Amazingly, somehow, even with my new found resolve, I still wasn’t quite convinced. I thought, I knew I could somehow manage this problem with sensible eating and exercise even though I had been trying for nearly 40 years. Still, I canceled my surgery and I decided to embark on yet another diet. Well, yet another diet didn’t work and I can’t play this game anymore. I need to resolve this issue once and for all. I have scheduled my surgery for November 10th and I’m really ready now. I’m actually excited and for the first time the excitement is louder than the fear. I’m tired of missing out on life, tired of making excuses and tired of feeling bad all the time. I don’t think there is an hour that passes that I don’t think about how fat I am and how life would be different if I wasn’t so heavy. There is a very dull quiet voice in my head that I’ve gotten very good at tuning out but I know it’s there. It’s there when I open my closet door to get dressed in the morning, it’s there when I go to the pool and I’m walking across the deck and wondering what people are thinking of me, it’s there when I go to the store and put the cookies in my cart and it gets really loud at the checkout when I’m wondering what the cashier is thinking of the food I’m buying. The voice is there when I get in my car and the steering wheel rubs on my belly and there when I go out to eat and have to ask for a table because I know that I won’t fit into a booth.

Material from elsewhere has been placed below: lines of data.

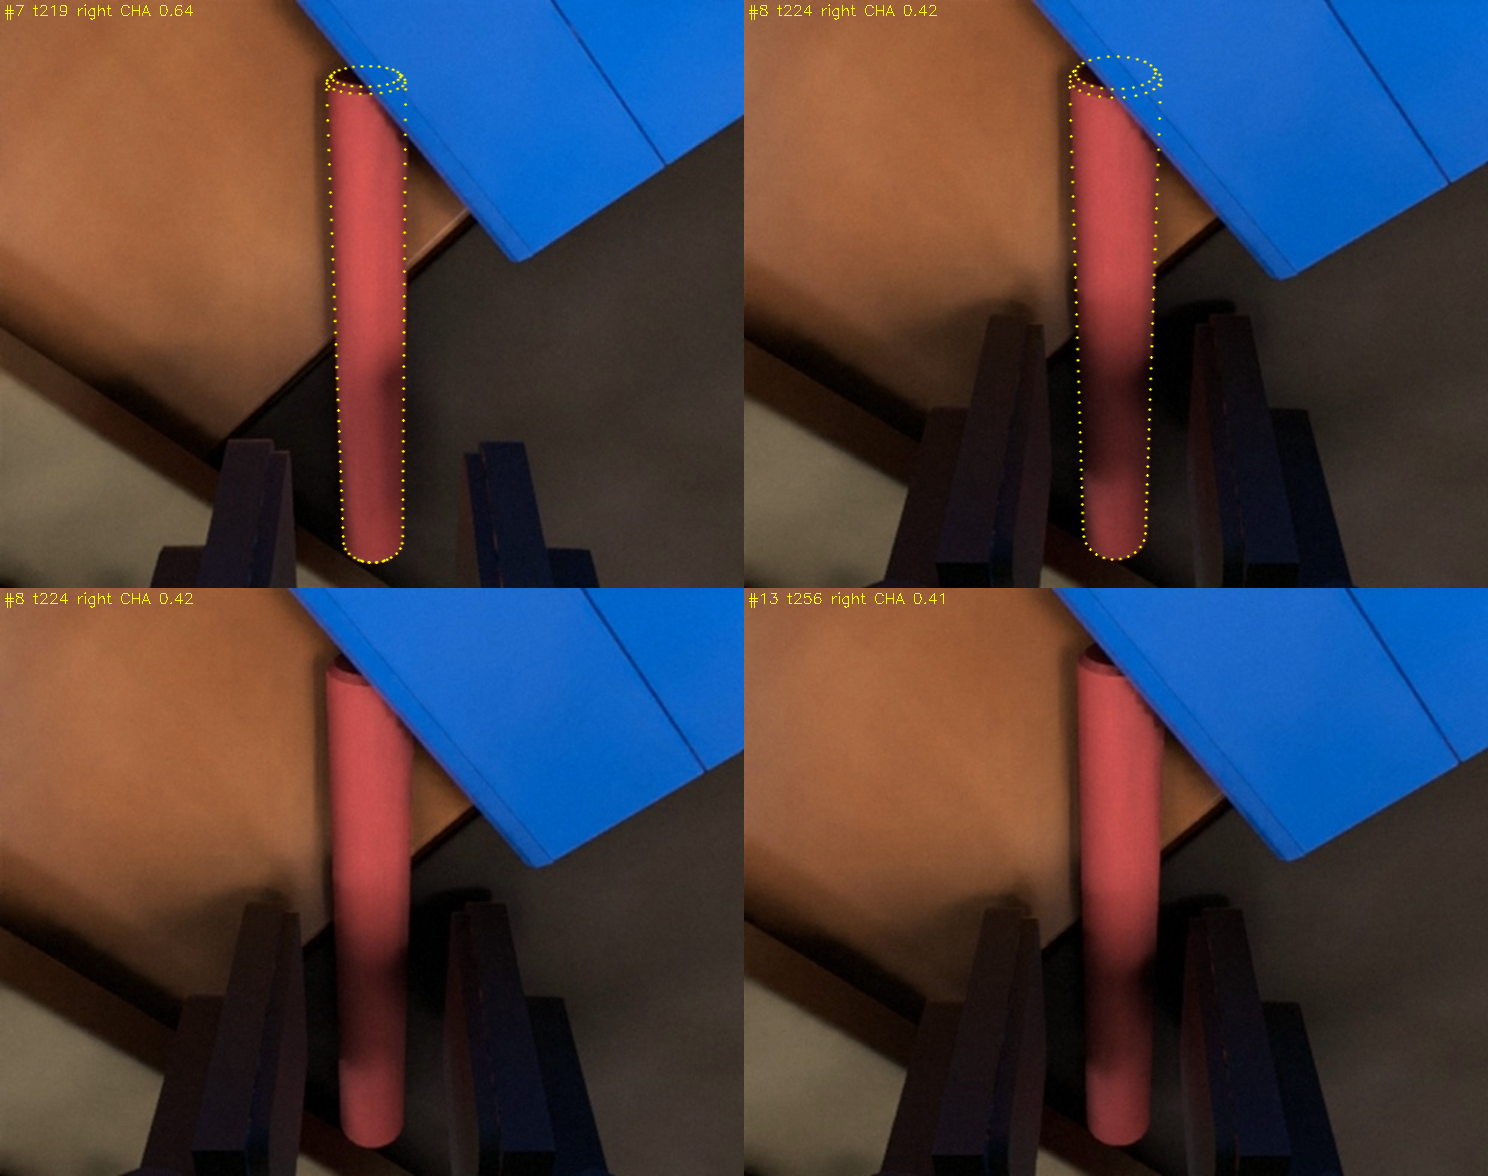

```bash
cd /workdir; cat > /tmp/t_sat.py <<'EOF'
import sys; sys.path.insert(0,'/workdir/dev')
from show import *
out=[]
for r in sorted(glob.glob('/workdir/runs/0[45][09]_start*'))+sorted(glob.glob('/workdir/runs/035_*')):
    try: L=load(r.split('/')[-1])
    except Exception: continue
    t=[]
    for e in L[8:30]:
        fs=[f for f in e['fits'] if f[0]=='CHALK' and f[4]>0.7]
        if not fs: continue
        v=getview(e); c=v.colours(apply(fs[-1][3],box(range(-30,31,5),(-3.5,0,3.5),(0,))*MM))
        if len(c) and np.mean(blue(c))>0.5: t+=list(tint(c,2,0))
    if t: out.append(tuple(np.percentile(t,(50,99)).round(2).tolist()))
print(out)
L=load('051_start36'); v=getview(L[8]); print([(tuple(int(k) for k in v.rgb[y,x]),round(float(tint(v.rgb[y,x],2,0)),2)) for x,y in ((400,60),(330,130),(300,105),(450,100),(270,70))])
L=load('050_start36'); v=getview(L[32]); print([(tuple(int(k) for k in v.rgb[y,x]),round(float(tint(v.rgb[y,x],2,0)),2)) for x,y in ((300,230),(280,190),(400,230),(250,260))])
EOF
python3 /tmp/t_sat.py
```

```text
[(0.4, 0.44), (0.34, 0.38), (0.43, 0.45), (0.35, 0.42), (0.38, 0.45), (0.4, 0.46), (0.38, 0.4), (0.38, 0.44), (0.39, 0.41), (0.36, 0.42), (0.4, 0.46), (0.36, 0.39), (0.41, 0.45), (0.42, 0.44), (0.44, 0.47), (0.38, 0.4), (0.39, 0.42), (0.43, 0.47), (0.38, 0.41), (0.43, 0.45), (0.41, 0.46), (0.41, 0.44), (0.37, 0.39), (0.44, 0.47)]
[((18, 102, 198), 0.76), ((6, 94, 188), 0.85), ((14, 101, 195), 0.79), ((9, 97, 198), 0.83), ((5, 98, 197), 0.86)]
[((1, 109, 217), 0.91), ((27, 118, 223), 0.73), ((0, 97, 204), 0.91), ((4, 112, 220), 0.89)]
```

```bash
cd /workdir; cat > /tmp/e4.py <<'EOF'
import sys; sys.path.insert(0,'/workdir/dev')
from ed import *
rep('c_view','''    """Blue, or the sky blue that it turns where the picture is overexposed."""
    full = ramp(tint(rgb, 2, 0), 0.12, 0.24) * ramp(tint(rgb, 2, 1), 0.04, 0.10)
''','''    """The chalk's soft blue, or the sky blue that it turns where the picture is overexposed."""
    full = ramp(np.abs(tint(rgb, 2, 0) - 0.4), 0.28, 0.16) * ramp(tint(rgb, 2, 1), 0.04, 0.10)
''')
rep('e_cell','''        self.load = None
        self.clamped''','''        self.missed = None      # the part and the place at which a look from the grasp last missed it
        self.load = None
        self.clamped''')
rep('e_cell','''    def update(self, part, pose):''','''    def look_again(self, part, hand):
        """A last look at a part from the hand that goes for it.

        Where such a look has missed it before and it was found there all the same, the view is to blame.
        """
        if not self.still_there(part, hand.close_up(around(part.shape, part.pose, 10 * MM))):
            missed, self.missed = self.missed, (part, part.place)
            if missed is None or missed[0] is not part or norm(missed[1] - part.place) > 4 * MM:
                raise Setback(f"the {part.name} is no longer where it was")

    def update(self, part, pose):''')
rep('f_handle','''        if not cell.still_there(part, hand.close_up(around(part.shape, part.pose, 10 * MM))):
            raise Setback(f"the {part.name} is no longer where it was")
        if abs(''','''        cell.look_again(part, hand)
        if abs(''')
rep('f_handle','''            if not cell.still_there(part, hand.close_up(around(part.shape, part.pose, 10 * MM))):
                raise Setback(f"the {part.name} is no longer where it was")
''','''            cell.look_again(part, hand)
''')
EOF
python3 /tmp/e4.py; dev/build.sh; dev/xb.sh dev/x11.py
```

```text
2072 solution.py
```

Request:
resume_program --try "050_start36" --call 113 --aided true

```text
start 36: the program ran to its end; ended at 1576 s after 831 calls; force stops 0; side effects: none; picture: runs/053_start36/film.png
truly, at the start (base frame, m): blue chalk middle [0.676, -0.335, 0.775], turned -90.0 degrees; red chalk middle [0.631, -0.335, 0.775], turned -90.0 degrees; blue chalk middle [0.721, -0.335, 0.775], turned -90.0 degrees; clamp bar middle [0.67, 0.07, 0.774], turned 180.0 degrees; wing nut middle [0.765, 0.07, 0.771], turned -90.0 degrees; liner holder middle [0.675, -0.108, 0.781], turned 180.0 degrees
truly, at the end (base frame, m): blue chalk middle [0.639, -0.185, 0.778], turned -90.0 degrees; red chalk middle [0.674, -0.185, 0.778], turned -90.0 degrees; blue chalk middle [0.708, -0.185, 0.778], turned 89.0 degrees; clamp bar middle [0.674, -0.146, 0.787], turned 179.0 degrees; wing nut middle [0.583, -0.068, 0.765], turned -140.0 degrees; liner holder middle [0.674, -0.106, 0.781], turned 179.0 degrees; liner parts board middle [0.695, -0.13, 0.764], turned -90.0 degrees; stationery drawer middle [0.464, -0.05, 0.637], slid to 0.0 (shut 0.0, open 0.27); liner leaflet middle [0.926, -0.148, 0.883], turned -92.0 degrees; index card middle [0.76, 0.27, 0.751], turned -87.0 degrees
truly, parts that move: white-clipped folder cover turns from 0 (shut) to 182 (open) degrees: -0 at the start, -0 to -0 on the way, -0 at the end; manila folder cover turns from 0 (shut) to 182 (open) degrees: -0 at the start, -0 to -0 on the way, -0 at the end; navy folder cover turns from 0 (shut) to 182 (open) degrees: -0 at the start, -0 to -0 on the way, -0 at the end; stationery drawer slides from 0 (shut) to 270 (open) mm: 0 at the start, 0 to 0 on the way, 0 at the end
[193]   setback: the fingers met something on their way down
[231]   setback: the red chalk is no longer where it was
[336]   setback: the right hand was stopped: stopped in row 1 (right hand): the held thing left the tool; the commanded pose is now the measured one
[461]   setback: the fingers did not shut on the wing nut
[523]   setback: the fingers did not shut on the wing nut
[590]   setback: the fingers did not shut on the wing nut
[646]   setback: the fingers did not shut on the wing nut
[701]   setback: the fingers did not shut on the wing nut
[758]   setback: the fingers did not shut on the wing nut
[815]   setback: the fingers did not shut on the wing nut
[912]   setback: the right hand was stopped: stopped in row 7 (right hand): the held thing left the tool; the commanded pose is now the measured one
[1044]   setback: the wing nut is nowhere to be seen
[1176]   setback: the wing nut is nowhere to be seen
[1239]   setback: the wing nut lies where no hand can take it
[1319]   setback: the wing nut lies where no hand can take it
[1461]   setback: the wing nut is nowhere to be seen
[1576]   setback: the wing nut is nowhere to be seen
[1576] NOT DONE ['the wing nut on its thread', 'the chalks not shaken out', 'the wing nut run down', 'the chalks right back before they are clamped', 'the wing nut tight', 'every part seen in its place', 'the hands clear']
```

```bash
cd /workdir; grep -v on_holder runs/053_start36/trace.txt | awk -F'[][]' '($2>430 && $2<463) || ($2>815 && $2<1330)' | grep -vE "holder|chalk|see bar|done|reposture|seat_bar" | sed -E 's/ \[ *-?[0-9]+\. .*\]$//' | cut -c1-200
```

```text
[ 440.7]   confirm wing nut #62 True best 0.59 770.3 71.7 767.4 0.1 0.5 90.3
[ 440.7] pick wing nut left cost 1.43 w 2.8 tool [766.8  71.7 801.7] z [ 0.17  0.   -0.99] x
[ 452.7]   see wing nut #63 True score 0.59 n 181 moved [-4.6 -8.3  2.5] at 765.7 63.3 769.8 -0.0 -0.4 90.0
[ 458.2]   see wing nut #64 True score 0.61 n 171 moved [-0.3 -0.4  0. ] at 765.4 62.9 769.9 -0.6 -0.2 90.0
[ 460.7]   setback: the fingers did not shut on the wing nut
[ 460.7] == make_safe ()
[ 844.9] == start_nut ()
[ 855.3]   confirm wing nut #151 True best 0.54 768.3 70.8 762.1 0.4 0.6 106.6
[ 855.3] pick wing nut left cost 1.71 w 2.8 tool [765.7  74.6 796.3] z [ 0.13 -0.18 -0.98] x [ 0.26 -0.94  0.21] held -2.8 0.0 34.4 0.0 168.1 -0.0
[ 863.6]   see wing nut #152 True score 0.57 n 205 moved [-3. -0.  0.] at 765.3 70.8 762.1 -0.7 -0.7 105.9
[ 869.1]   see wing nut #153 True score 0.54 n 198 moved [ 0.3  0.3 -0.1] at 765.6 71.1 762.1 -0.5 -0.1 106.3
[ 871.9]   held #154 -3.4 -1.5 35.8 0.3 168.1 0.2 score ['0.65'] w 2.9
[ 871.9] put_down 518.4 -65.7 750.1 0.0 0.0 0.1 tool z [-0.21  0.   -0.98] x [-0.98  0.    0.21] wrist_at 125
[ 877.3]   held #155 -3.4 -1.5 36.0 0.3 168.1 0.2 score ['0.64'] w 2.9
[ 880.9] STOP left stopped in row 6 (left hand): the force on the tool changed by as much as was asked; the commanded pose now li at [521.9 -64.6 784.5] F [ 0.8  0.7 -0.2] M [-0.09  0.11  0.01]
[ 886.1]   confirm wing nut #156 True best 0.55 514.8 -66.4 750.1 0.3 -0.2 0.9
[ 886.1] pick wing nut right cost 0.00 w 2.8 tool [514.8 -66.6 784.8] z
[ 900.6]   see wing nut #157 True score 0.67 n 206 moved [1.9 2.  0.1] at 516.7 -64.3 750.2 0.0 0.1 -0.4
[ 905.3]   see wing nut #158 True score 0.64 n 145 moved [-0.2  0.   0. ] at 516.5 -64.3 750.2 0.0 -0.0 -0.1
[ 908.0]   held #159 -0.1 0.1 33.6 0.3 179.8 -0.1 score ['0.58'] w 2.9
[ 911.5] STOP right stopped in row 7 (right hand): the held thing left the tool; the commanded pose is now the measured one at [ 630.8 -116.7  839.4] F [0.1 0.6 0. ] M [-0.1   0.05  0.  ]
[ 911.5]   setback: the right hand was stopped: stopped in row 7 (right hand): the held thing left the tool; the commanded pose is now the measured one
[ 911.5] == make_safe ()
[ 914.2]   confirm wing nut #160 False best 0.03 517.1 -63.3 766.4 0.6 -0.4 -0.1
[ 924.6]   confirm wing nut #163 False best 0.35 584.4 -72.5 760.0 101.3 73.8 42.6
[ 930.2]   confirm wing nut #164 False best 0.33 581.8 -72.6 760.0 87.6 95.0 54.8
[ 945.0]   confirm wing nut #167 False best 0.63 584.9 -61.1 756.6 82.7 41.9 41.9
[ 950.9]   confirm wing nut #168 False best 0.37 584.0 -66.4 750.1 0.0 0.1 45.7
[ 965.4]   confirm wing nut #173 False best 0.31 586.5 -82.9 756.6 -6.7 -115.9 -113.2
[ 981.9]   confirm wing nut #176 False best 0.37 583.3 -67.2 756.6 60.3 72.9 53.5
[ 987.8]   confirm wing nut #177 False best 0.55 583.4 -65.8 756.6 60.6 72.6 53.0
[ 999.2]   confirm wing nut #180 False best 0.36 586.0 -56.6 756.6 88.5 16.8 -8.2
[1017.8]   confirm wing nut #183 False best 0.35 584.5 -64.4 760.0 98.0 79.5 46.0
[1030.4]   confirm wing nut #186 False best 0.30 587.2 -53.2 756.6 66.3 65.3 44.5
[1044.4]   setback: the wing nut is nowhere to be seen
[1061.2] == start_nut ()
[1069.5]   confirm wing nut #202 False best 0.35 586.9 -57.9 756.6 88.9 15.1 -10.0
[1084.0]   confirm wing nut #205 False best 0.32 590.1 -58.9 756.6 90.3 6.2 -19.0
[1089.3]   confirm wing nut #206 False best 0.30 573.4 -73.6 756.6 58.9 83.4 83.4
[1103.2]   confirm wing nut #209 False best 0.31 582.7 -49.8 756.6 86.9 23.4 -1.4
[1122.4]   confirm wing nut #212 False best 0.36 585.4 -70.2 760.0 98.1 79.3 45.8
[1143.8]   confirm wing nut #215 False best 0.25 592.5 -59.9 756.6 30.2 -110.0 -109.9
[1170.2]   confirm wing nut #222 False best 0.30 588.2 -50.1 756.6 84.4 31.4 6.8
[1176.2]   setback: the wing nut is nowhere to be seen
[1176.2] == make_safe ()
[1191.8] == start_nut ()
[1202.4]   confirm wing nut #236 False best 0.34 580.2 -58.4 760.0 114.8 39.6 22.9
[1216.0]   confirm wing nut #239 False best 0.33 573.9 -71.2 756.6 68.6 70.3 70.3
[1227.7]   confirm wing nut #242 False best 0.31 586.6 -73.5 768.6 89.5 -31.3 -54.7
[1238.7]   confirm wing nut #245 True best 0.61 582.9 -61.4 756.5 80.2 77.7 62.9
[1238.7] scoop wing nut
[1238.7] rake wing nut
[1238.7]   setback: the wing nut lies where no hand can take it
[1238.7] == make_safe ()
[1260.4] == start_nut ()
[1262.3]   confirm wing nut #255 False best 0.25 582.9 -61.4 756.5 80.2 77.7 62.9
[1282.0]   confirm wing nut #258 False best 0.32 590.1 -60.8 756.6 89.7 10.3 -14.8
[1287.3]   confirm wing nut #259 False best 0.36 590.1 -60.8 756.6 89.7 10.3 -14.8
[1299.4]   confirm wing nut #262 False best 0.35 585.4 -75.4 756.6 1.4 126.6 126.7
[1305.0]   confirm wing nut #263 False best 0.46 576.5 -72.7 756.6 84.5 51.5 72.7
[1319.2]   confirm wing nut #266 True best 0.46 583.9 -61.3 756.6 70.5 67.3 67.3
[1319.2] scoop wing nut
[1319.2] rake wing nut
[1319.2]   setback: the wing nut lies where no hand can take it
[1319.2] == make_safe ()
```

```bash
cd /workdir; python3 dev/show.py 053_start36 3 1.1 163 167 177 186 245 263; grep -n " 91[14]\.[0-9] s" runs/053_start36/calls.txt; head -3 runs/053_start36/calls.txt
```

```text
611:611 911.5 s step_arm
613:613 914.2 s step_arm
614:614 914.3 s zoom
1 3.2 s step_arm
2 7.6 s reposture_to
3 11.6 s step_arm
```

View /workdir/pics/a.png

I’m trying to imagine the day when that voice has nothing to say. That will be a great day and I know it will come to pass, but I have to make it happen. The voice will only be silenced through action. I will embrace the process and make friends with my rewired intestines. I’ll be nice to my pouch and treat it with care. I will look at food in a new light, no longer will it represent a reward or friend in times of need, it is fuel for my new life and that’s all.
"All right, Mr. DeMille, I'm ready for my close-up"
My heartfelt thanks for reading and my best wishes for everyone’s success.